Getting closer to the Turkish cop hadn't done her any good at all. Getting close to the Foundation Agents had nearly gotten her killed. Getting closer to Zack seemed simultaneously dangerous and unlikely to help. But she didn't have any choice.

She stepped into him, brought her lips to his, wrapped her right arm, the one she wasn't holding the medal in, around his shoulders. She concentrated every ounce of her energy, every drop of concentration on deepening the connection between Zack and herself.

Her arm passed through his body as if he were no more solid than a fog. Her lips met his and didn't touch. Her tongue tasted nothing but the acidic ozone of mystical energy.

Her plan hadn't worked.

Chapter 15

Zack
knew
Ivy was at the other end of his chain, hanging on for dear life. He couldn't have explained how he knew, but he was certain.

That was about the only certainty he had. Because his body seemed to be acting up in mysterious ways. One thing that didn't make sense at all was for him to be sexually aroused.

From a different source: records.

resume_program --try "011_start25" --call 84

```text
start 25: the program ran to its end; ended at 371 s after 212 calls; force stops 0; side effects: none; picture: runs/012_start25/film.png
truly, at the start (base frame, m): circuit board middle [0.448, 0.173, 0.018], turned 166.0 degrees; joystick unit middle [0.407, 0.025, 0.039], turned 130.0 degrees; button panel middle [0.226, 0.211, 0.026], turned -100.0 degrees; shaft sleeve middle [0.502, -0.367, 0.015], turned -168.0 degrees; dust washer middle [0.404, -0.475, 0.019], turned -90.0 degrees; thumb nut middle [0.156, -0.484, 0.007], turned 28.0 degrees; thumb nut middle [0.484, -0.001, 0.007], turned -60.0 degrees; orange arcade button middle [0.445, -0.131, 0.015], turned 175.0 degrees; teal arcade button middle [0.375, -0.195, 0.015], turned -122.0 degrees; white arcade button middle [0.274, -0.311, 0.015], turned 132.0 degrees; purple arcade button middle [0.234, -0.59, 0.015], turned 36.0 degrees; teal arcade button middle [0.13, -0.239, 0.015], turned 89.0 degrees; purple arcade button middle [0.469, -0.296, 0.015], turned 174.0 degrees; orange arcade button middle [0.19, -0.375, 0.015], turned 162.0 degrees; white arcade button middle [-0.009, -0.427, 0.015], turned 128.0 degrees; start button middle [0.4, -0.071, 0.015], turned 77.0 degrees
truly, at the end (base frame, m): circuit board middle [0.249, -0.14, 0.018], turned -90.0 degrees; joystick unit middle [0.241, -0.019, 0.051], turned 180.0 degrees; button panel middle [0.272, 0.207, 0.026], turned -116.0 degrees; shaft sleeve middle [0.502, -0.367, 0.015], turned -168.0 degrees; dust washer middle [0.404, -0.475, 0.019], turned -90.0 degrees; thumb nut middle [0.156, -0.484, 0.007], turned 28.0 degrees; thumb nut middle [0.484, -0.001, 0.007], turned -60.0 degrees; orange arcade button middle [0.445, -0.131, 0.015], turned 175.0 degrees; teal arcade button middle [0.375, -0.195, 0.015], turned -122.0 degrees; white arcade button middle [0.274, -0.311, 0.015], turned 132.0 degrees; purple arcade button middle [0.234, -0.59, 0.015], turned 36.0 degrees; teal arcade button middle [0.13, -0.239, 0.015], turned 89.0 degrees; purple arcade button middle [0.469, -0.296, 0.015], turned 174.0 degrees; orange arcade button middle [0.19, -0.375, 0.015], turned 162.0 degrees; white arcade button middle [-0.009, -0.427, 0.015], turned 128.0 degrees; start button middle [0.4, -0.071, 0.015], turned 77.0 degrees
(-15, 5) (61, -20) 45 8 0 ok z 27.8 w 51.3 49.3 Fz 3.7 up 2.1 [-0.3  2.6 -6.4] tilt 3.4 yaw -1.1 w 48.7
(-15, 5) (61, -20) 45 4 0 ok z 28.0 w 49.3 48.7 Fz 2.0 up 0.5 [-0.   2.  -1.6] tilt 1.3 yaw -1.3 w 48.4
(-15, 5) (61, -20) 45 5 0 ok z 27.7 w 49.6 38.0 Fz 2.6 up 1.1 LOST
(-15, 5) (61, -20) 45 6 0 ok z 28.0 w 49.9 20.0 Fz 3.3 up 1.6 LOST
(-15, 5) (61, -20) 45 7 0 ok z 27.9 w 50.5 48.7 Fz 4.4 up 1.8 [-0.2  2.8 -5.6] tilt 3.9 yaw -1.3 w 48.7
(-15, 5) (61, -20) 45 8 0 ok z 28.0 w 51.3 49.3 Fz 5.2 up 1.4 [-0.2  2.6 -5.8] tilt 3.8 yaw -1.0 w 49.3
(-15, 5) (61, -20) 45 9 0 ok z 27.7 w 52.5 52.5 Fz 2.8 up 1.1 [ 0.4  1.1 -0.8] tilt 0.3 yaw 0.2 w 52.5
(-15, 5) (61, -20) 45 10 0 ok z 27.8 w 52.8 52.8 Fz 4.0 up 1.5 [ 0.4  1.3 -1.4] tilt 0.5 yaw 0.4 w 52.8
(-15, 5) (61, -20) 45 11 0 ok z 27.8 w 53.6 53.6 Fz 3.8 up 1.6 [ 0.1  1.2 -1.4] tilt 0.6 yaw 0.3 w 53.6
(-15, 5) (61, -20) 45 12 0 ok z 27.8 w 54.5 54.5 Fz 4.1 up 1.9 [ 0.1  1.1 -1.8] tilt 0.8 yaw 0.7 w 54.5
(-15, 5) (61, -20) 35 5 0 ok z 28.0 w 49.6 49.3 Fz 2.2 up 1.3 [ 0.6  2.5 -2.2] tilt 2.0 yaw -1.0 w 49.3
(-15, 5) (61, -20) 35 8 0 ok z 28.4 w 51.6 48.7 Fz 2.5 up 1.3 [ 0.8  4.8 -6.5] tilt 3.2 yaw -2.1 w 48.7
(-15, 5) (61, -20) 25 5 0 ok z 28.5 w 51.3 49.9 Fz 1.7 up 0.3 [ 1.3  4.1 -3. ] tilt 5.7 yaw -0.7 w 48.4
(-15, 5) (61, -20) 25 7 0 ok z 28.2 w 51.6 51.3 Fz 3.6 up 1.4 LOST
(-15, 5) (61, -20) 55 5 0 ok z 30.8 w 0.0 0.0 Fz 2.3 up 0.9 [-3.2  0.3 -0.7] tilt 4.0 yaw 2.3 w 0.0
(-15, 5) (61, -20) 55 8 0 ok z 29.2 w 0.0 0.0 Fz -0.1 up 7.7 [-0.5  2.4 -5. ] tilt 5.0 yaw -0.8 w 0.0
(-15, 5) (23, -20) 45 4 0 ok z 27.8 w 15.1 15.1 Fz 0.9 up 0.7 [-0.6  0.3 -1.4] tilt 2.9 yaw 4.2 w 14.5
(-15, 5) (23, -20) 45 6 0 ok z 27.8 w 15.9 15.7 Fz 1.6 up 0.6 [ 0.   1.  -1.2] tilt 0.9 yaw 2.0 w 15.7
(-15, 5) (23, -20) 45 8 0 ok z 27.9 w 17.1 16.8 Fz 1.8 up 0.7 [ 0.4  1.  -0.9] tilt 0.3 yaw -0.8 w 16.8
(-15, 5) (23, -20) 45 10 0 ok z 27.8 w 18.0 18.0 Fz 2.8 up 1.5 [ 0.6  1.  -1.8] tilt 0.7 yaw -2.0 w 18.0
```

He closed his eyes and strained for any contact from Ivy on the other side of the invisible wall. But straining only made her seem more distant.

Finally, acting against every instinct, he forced himself to relax, using the muscle-by-muscle approach a yoga-loving physical therapist had taught him while he'd been recovering from a Baghdad roadside bomb during his previous tour of duty.

Starting with his toes, he willed each muscle group into submission.

He slowly overcame his soldier-trained instincts to stay alert, to be instantly ready for an attack and made himself open to whatever might happen.

His imagination started playing tricks on him.

Ivy's hand, disembodied and hanging in midair, appeared, apparently solid. But, impossibly, it didn't obscure the shape of the ancient saint, which was completely enclosed within her fist. Then the hand vanished again, leaving him to wonder whether he was fooling himself.

Cool softness pressed against his lips—"an angel's kiss,” his mother would have called it. But no face slanted against his own.